Тулеген, увидев эту сцену, остановился, сделав надменный вид, прислушиваясь, и направился к ссорившимся…

– Урядник! Потрудитесь объяснить, что происходит?

Урядник, краснощекий, русый, с рыжими пышными усами, увидев казаха в офицерском мундире, сделал удивленный вид: «Нет, бывало такое, но чтобы здесь, в этой глуши, забытой Богом и людьми!»

Как бы предвидя удивление урядника, Тулеген, так и не дождавшись объяснений, продолжил:

– Смею вас заверить, уважаемый, что офицерские погоны жалованы мне монаршей милостью их императорского величества за труды не менее важные, чем обязанности сборщика налогов.

Служивый, не зная, что ответить, отрапортовал:

– Урядник Сухоруков, ваш благородь.

– Вы закончили, любезный?

– Так точно.

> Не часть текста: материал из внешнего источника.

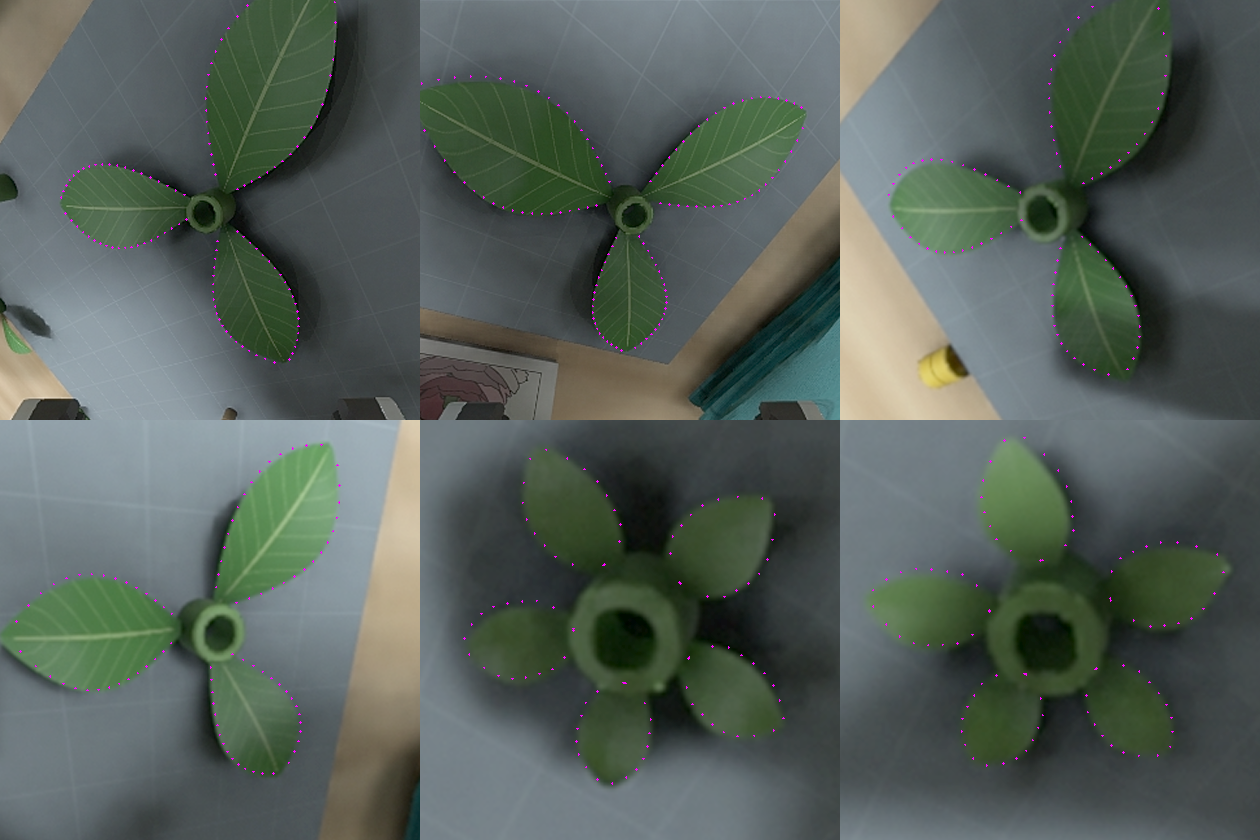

Разрешите итить, ваш благородь.

– Сделайте милость. Не смею задерживать.

Урядник, взяв под козырек, тяжело взгромоздившись, пришпорил коня. Тулеген, проводив его взглядом, повернулся к приказчику, тот почтительно сделал уважительный поклон, приложив руки к груди.

Под впечатлением от происшествия, которому Тулеген невольно стал свидетелем, его опять стали преследовать гнетущие мысли. Из разговора с отцом он понял, что пройдут еще десятки лет и все так же, как теперь, в степи будет жизнь протекать своим чередом – не затронутая цивилизацией.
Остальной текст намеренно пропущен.